Mais attendez, je n’ai encore rien dit, pas de panique ! … Enfin … maintenant que vous en parlez …

La nature a horreur du vide, et quand on nous cache quelque chose, forcément notre inconscient meuble les trous, c’est dans la nature humaine. Donc, qui ne s’est jamais demandé ce que faisaient Charles Ingalls et sa jolie femme le soir, une fois l’épisode terminé et la lampe à pétrole éteinte, hum ? Qui ne s’est jamais demandé comment ils faisaient pour avoir autant d’enfants sans jamais ne serait-ce qu’une fois s’effleurer les lèvres ?
Eh bien, sachez qu’il y a bien eu un épisode un peu torride, mais finalement jamais diffusé, les producteurs ayant reculé à la dernière minute, ce qui est fort regrettable. Néanmoins, j’ai réussi à mettre la main sur un court extrait de l’un des derniers scripts qui n’ont pas été jetés au feu, et voilà ce que ça donnait :

Charles (à ses enfants) : Allez à l’école les filles, et soyez sages ! Pas de bêtises surtout !

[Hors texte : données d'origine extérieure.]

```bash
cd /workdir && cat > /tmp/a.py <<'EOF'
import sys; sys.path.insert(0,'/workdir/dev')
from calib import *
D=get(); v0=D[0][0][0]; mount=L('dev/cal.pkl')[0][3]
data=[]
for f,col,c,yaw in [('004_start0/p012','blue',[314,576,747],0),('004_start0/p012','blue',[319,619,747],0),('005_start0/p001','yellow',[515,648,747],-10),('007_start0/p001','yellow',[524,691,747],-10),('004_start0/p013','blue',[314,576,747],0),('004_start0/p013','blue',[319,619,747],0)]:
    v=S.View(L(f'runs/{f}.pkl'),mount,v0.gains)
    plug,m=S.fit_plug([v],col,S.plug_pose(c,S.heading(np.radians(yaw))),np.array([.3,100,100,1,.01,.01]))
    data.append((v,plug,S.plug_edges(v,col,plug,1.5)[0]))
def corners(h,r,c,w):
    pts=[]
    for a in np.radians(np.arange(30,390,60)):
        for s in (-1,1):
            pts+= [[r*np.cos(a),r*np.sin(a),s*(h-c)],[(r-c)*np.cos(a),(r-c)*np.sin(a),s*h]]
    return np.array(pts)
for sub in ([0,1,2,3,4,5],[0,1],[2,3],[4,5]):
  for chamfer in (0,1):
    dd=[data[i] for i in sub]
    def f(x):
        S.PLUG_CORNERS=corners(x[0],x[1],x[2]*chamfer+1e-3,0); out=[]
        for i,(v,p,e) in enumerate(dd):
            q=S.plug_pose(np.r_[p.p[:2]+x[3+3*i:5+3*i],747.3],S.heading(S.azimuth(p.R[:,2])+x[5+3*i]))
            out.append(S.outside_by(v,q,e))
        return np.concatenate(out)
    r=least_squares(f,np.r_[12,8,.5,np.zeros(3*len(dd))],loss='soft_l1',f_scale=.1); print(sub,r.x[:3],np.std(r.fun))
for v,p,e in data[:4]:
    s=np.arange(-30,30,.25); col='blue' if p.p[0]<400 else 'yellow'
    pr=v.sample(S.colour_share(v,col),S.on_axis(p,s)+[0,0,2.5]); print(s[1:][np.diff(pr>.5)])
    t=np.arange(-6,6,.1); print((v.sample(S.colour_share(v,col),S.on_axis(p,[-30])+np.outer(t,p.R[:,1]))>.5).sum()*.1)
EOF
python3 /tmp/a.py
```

Les fillettes : Oui Papa !

Mary : Pourquoi je ne peux pas y aller, moi ?

Caroline (la mère): mais voyons Mary, parce que tu es aveugle, à quoi ça te servirait de savoir lire ?

Charles : Ne pleure pas ma chérie ! Tiens, prends ce seau et va au puits nous chercher de l’eau s’il te plaît.

(elle sort)

Charles : Allez Caroline, à quatre pattes et remonte ta robe, vite, elle va revenir !

Caroline : ne sois pas si inquiet Charles, elle se perd toujours en route, tu le sais bien ! Prends ton temps pour une fois …

Charles : D’accord, mais après je dois retrouver mes copains pour couper des bûches, on doit en débiter beaucoup pour la fête paroissiale …

Caroline: Alors débite, Charles ! Débite ! …

Désolé, je n’ai pas la suite. Mais reconnaissez quand même que, pour l’époque, c’était assez osé, non ?…

Bon, d’accord, j’ai peut-être un peu bidouillé c’est vrai, mais comme beaucoup, j’ai toujours détesté cette série de faux-culs, tissu de niaiseries dégoulinant de bons sentiments sirupeux. Je trouve cette version bien plus « digeste » … Bref.

Par contre, il existe bel et bien une série qui va marquer un tournant dans le « sexe utile à la narration » : Dallas, le feuilleton-fleuve des années 80. Et pour un personnage en particulier : le fameux J.R. Ewing, exemple parfait de l’homme d’affaires successful de cette époque acquise au Dieu Dollar sans foi ni loi. Donc ce fameux JR est un sale type qu’on adore détester : il est fourbe, rancunier, cupide, égoïste, violent, et …volage. Or les scénaristes ont compris une chose très importante : à chaque fois qu’il trompe son alcoolo d’épouse, on voit toujours « l’après-sexe », les amants au lit, avec ce fameux drap bancal « court d’un côté pour montrer la poitrine virile et long de l’autre qui remonte jusqu’au menton de la dame ». Malgré leurs cris d’orfraie, les Tartuffe américains de l’époque sont obligés de regarder ces scènes car ce sont toujours dans ces moments d’intimité que l’affreux jojo livre ses plans machiavéliques à la gourde allongée à côté de lui … Donc pas le choix : on devait sentir les effluves des corps repus si on voulait connaître la suite de l’épisode. Malin !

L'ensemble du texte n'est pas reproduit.